Le détroit d’Ormuz est redevenu le centre du monde énergétique depuis que les États-Unis et Israël ont commencé à bombarder l’Iran ce week-end.
En représailles, le Corps des Gardiens de la révolution islamique du régime a tiré des missiles sur des navires à proximité d’un point critique du commerce mondial de l’énergie, stoppant ainsi le trafic maritime dans la région.
Bien que l’Iran n’ait pas encore pris de mesures plus agressives qui pourraient conduire à un blocus du détroit, les principales compagnies maritimes évitent le blocus par mesure de précaution, ce qui fait grimper les prix du pétrole.
Selon l’Energy Information Administration des États-Unis, 20 millions de barils de pétrole en moyenne transitent chaque jour par le détroit, ce qui représente environ 20 % de la consommation mondiale de pétrole liquide et environ un quart du commerce mondial de pétrole par voie maritime.
Outre le pétrole, environ un cinquième du commerce mondial de gaz naturel liquéfié passe également par le détroit d’Ormuz, principalement en provenance du Qatar, selon l’EIA.
Compte tenu de son importance pour le commerce de l’énergie, la fermeture du détroit entraînerait une perturbation massive du marché. Les analystes estiment que les prix du pétrole pourraient atteindre 100 dollars le baril.
La fermeture pourrait impliquer l’utilisation de mines, de navires de patrouille, d’avions, de missiles de croisière et de sous-marins diesel. La marine américaine dispose d’un grand nombre de navires dans la région, mais la traversée du détroit pourrait prendre des semaines, voire des mois.

Mehmet Yaren Bozgun — Anadolu/Getty Images
Mais il existe des itinéraires alternatifs qui peuvent contribuer à atténuer certains des effets des fermetures.
Par exemple, le géant énergétique public Saudi Aramco exploite un oléoduc est-ouest depuis son centre de traitement du pétrole d’Abqaiq, près du golfe Persique, jusqu’au port de Yanbu sur la mer Rouge, selon l’EIA.
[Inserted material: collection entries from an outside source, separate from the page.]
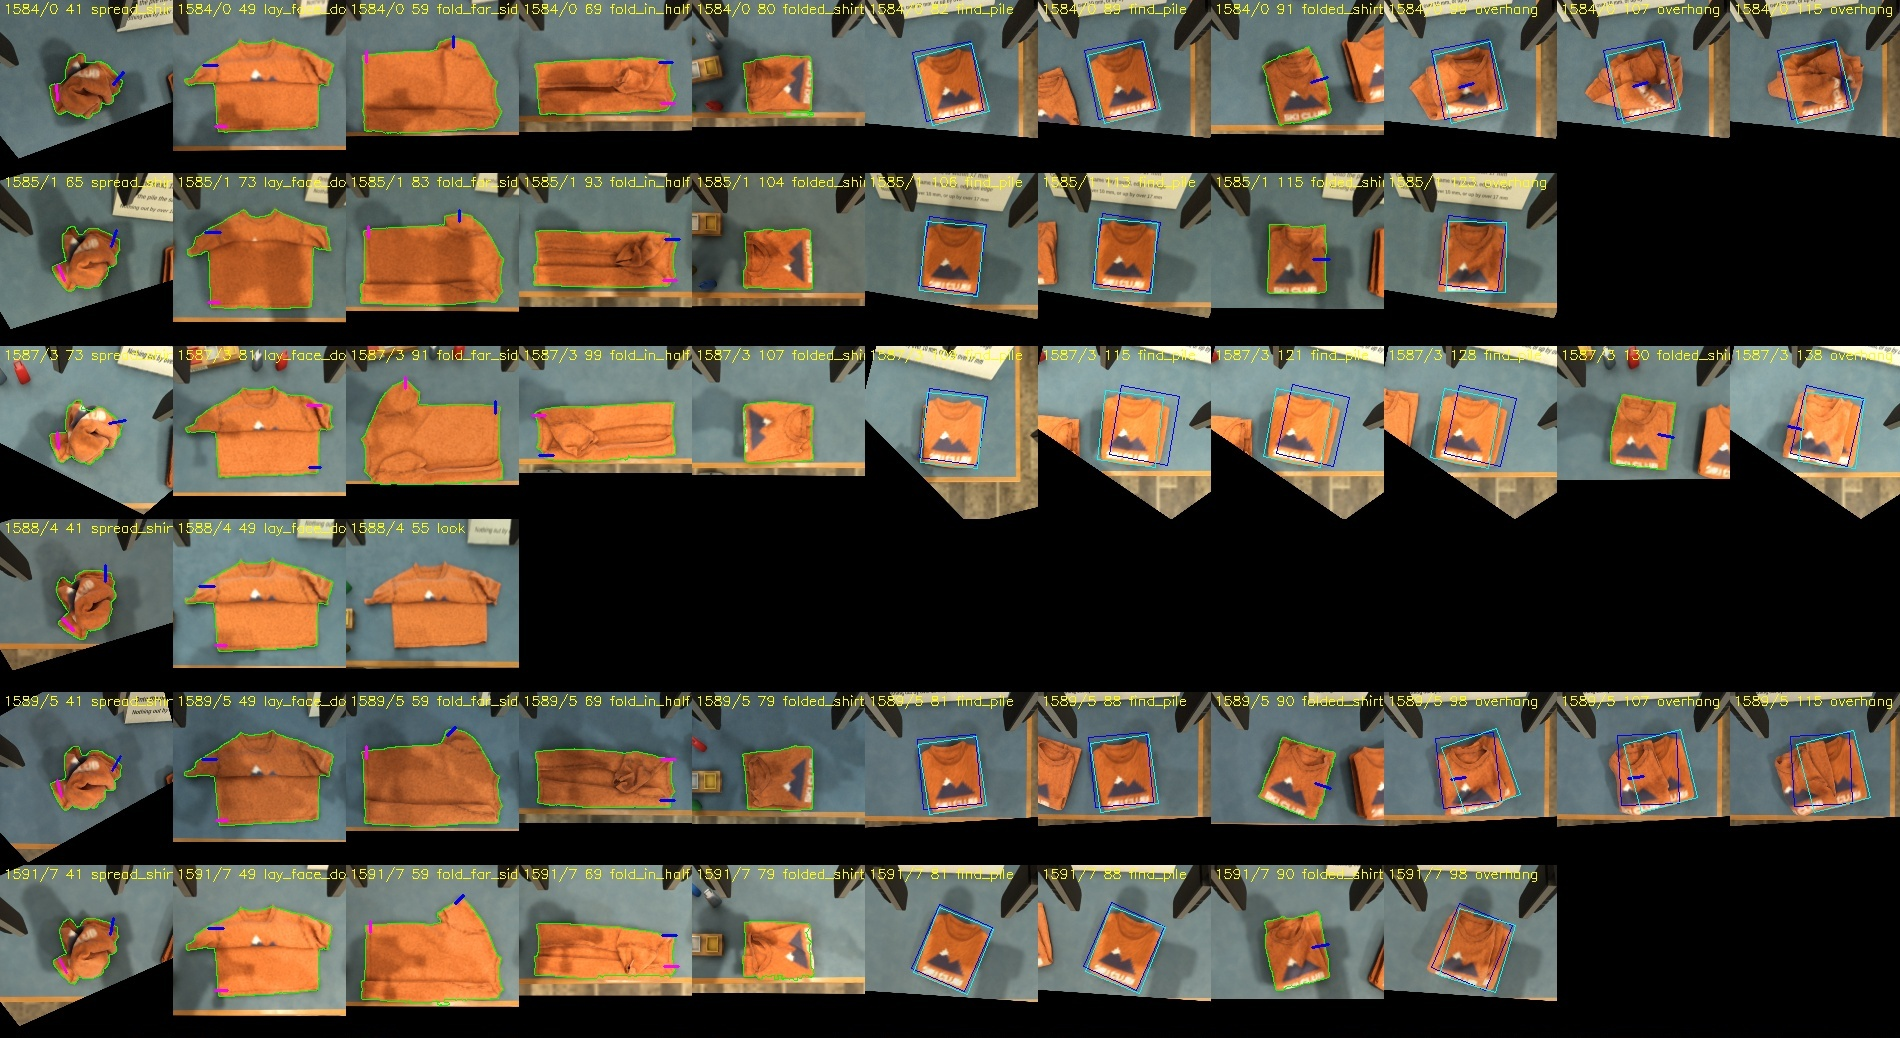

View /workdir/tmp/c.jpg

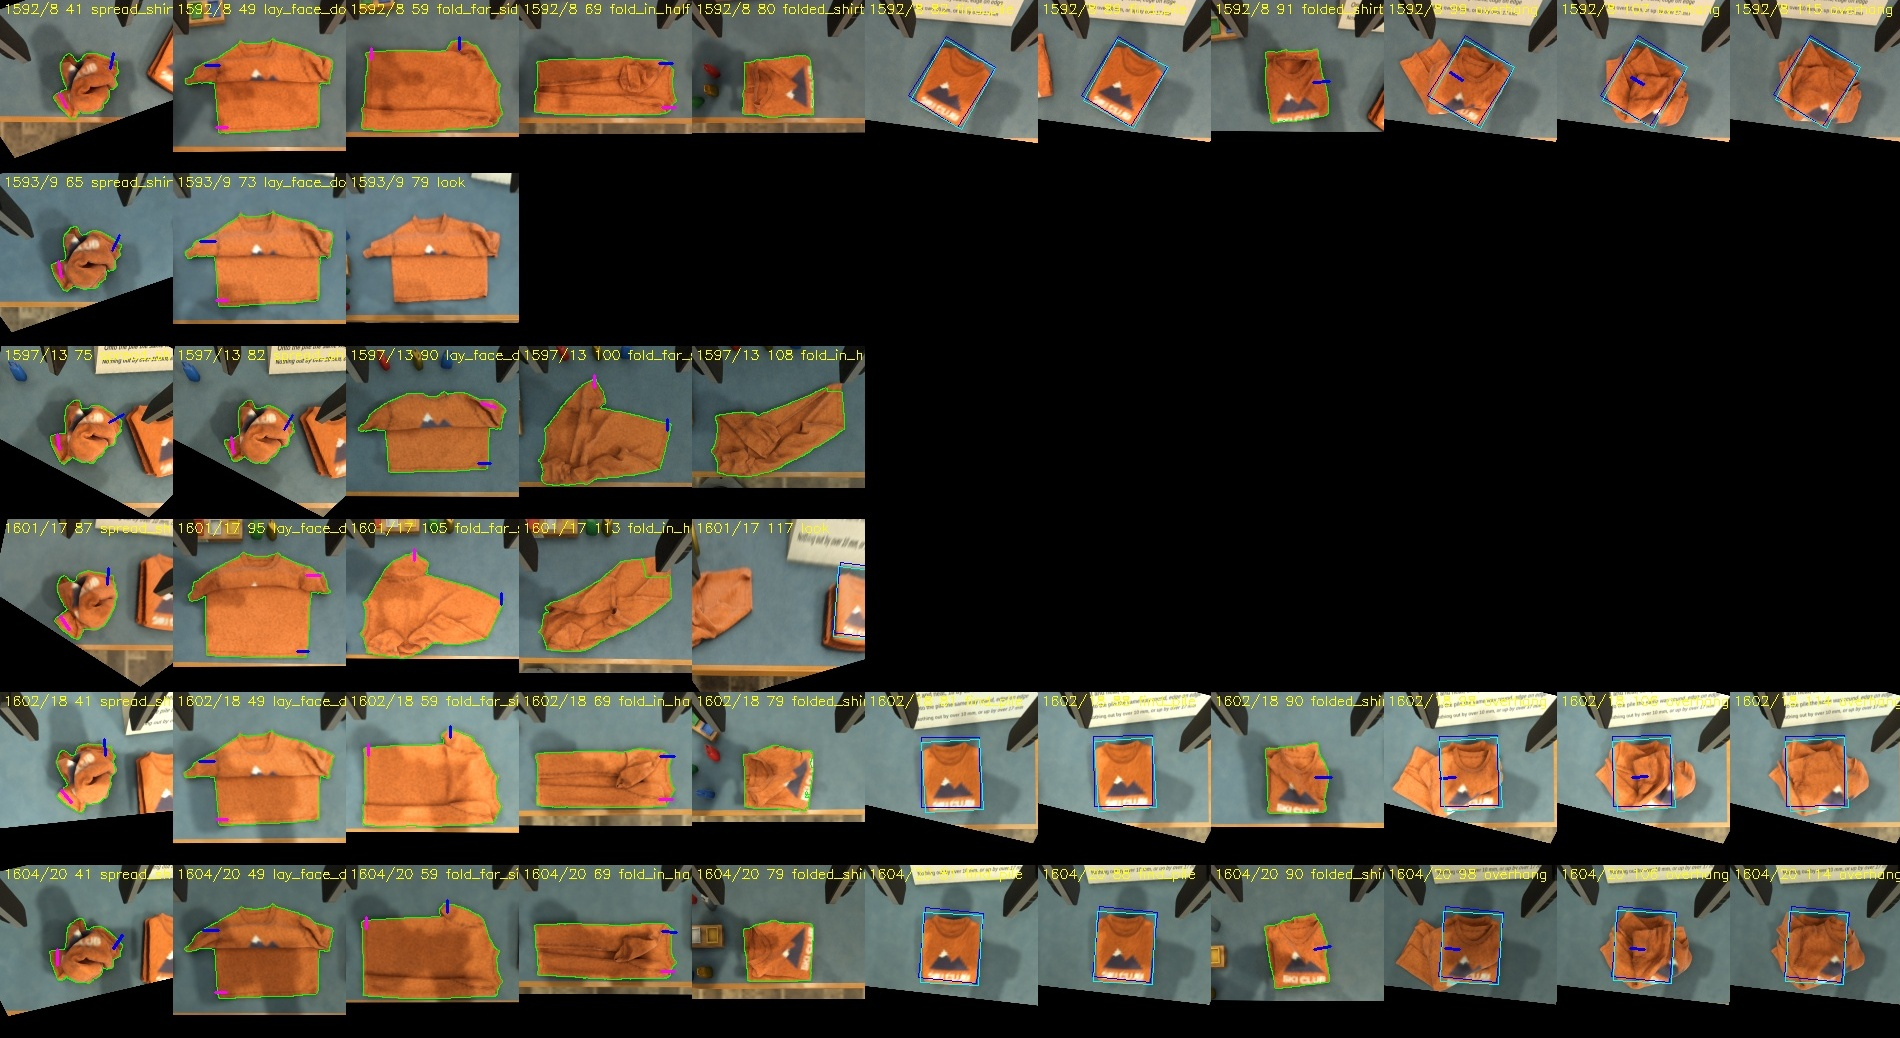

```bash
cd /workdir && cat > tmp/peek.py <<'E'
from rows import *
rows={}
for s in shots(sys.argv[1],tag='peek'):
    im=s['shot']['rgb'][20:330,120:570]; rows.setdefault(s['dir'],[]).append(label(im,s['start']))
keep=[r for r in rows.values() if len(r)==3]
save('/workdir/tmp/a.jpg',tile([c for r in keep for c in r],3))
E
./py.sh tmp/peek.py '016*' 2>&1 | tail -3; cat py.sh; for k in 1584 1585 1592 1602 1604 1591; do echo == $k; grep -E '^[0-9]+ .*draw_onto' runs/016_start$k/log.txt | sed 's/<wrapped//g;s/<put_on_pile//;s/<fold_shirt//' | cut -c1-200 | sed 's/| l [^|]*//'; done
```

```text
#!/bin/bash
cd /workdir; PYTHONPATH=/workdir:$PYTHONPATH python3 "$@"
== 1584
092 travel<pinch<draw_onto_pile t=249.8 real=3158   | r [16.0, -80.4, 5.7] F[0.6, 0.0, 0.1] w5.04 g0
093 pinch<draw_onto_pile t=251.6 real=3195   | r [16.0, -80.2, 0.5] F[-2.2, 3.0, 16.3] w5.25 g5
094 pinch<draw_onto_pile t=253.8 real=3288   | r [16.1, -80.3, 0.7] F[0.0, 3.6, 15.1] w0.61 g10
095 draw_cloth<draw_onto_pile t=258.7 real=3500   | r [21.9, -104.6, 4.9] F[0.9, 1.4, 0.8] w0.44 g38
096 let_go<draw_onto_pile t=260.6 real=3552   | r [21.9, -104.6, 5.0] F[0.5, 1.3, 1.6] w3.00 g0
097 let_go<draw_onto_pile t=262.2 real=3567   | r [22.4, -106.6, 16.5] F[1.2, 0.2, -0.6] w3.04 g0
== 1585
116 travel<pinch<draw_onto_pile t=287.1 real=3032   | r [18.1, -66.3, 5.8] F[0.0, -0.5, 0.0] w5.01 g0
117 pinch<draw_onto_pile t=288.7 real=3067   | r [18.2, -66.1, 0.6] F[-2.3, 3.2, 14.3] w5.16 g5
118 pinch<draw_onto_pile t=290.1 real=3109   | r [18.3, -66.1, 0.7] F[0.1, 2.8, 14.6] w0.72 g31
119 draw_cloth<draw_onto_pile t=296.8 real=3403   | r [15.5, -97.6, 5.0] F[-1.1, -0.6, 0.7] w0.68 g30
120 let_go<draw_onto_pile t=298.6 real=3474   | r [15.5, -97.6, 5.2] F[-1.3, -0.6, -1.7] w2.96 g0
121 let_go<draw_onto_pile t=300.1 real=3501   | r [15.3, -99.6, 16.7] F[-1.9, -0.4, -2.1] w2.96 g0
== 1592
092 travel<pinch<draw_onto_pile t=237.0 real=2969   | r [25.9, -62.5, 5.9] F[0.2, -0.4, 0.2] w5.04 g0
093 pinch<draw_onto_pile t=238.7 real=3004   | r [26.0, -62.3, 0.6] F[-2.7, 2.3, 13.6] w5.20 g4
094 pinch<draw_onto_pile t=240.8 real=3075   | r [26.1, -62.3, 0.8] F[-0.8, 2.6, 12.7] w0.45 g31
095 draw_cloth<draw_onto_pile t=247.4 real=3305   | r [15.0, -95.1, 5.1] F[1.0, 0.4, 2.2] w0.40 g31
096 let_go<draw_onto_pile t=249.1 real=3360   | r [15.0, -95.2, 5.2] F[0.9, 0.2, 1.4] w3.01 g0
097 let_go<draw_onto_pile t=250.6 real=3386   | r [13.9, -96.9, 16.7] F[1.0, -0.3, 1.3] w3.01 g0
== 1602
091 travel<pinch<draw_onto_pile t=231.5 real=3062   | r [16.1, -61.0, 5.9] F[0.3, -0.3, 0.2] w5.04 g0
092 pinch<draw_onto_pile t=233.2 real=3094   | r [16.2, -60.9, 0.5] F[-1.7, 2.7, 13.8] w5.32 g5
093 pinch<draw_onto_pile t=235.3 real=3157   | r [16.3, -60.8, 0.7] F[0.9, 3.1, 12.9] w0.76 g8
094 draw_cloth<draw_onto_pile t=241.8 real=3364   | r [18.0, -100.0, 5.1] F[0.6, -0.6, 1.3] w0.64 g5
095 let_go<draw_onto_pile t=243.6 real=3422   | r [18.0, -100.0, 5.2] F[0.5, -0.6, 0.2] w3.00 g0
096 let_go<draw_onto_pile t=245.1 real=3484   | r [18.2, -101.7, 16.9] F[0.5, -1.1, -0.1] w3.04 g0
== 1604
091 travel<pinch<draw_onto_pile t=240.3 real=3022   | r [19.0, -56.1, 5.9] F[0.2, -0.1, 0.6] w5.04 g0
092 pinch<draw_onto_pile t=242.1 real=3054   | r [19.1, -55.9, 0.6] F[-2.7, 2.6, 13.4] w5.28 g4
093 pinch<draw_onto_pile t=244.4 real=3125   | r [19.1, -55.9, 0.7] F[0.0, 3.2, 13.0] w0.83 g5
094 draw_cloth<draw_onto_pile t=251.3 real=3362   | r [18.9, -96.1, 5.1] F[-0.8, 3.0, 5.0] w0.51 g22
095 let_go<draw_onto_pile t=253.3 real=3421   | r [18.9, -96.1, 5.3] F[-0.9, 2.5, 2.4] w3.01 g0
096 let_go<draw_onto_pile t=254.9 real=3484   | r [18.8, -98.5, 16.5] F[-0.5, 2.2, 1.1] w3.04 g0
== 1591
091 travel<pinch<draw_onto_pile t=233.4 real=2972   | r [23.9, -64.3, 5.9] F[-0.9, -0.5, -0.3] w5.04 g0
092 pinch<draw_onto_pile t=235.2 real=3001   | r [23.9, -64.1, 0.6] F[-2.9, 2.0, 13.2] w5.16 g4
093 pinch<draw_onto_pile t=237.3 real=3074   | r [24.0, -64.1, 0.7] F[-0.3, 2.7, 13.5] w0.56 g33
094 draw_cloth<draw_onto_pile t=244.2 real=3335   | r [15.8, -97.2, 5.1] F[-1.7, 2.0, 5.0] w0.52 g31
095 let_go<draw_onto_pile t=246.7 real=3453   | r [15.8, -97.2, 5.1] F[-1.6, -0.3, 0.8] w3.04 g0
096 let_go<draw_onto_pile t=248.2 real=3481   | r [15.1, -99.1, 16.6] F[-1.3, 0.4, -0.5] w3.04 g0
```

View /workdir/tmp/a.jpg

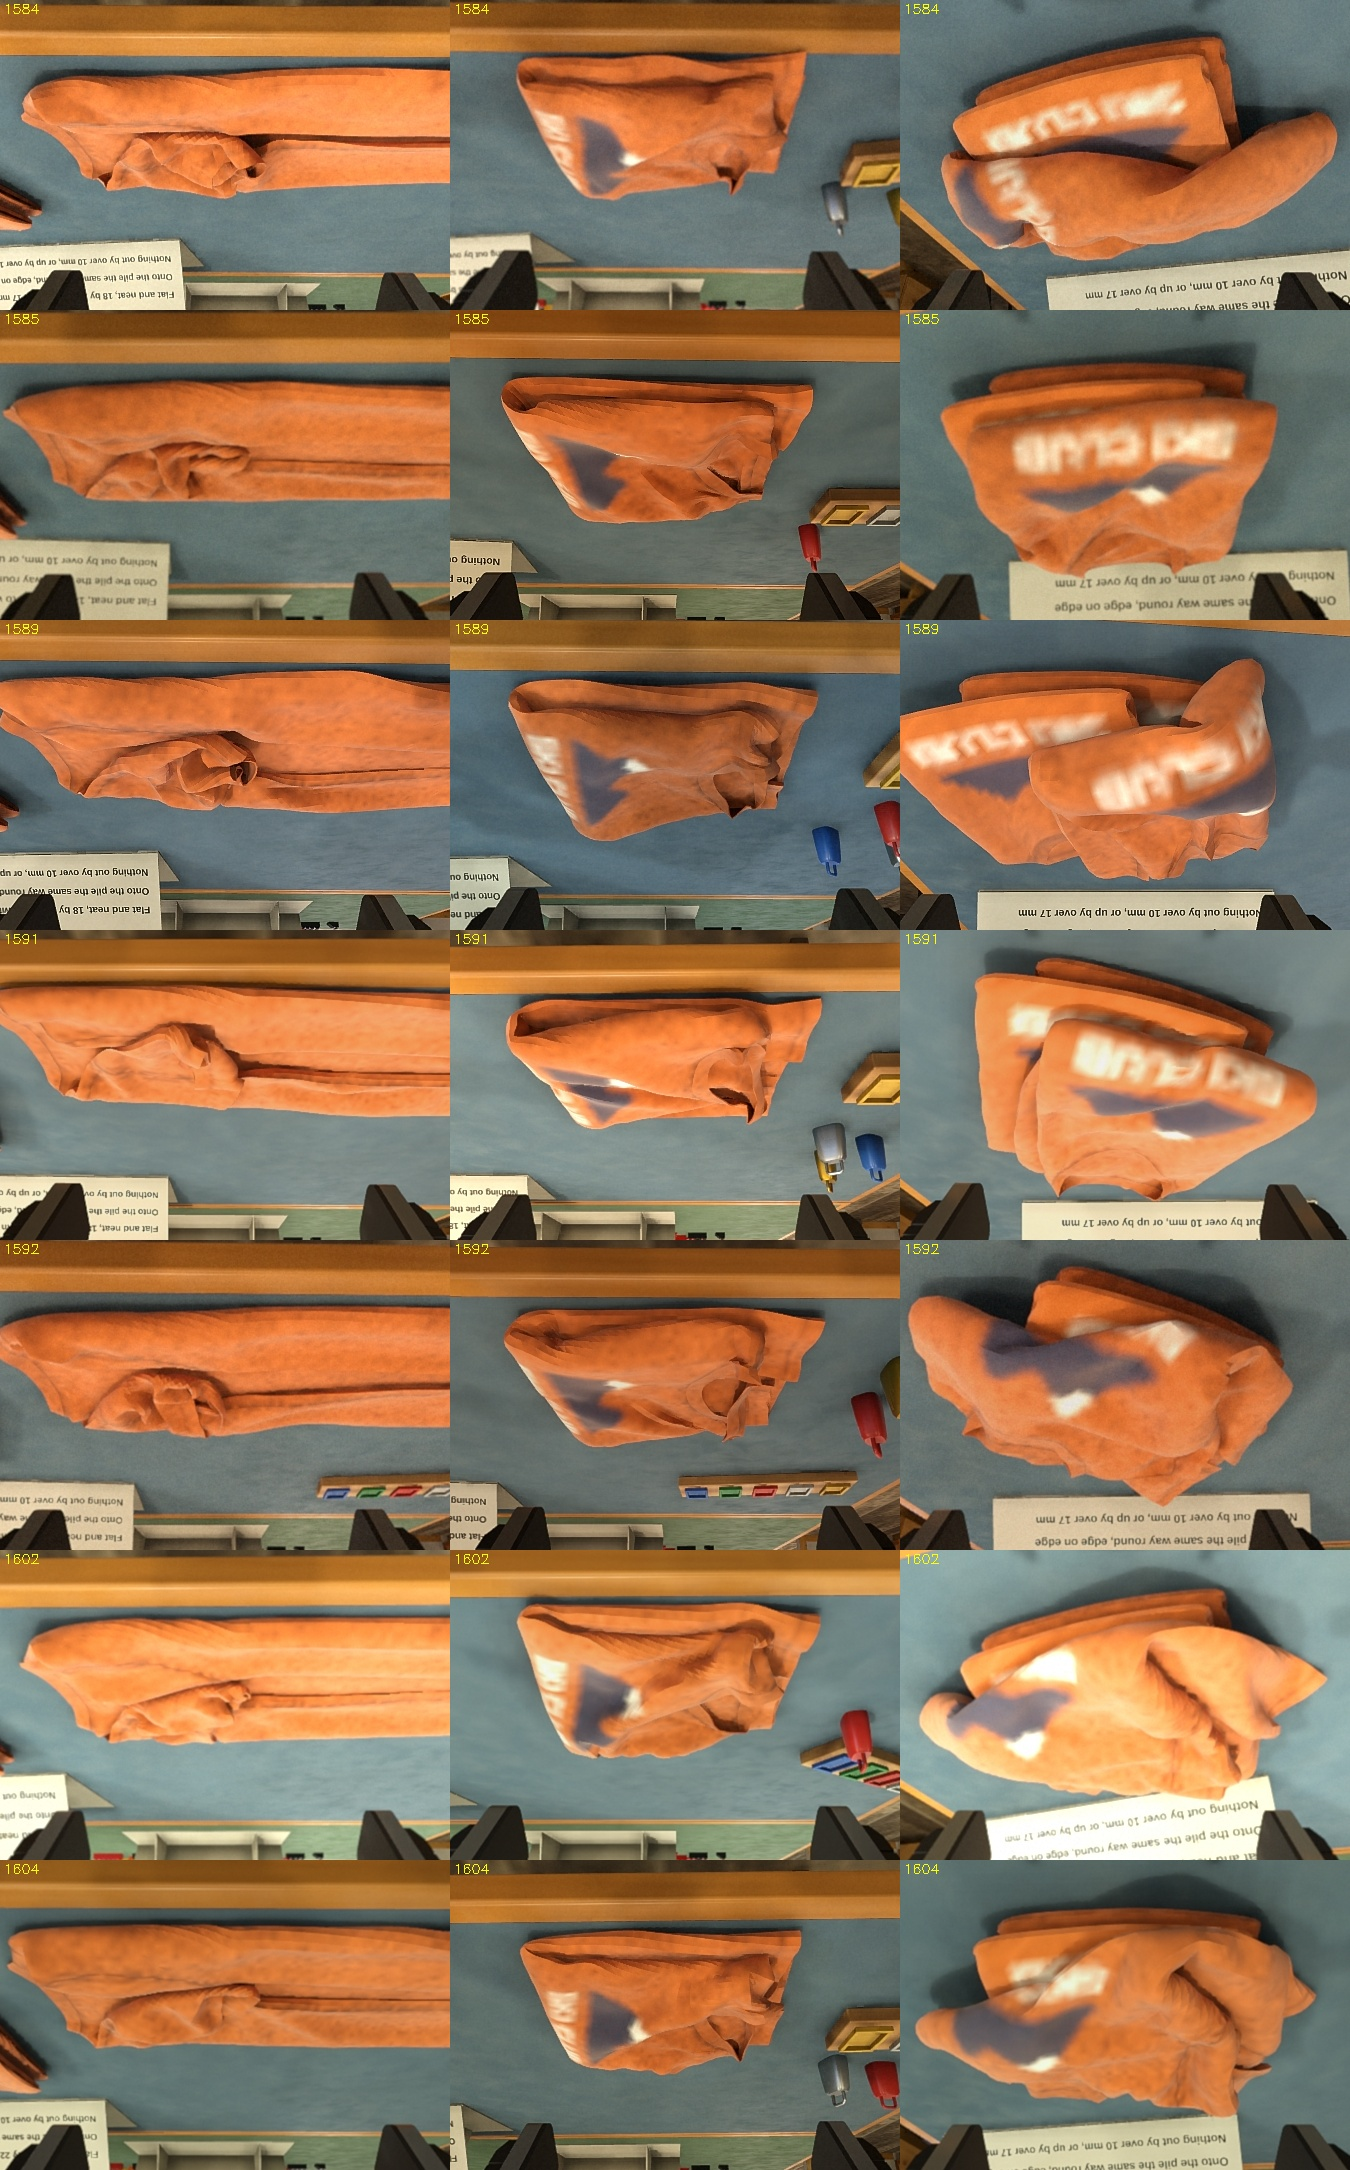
Les Émirats arabes unis exploitent un autre pipeline qui relie les champs pétroliers terrestres au terminal d’exportation de Fujairah, dans le golfe d’Oman, en contournant le détroit d’Ormuz.
L’EIA estime que 2,6 millions de barils par jour pourraient être détournés du détroit d’Ormuz à l’aide du pipeline Arabie Saoudite-EAU.
Cela se compare aux 5,5 millions de barils par jour de pétrole brut et de condensats exportés par l’Arabie saoudite via le détroit en 2024.
L’Iran dispose également de pipelines et de terminaux d’exportation dans le golfe d’Oman, ce qui pourrait lui permettre de contourner le détroit d’Ormuz. Le pipeline a une capacité d’environ 300 000 barils par jour, mais sa consommation réelle est bien inférieure. Selon l’EIA, au cours de l’été 2024, l’Iran a exporté moins de 70 000 barils par jour via des routes alternatives et a arrêté de charger des marchandises à partir de septembre 2024.
En revanche, la plupart des exportations pétrolières iraniennes, qui s’élevaient en moyenne à environ 1,9 million de barils par jour en décembre, transitent par le détroit d’Ormuz.
De nombreux analystes estiment qu’il est peu probable que l’Iran ferme le détroit. Parce que cela détruirait par la même occasion leurs propres économies et pourrait potentiellement provoquer une réponse dévastatrice de la part des États-Unis.
Kenneth Pollack, ancien analyste militaire de la CIA pour le golfe Persique et ancien directeur du Conseil de sécurité nationale pour les affaires du golfe Persique, a prédit dans un article paru dans Foreign Affairs en juin dernier que le blocus du détroit transformerait rapidement l’Iran de « victime sympathique à ennemi dangereux pour de nombreux pays », tandis que les pays occidentaux, et peut-être même la Chine, utiliseraient la force pour rouvrir le détroit.
Une version précédente de cet article a été publiée le 23 juin 2025.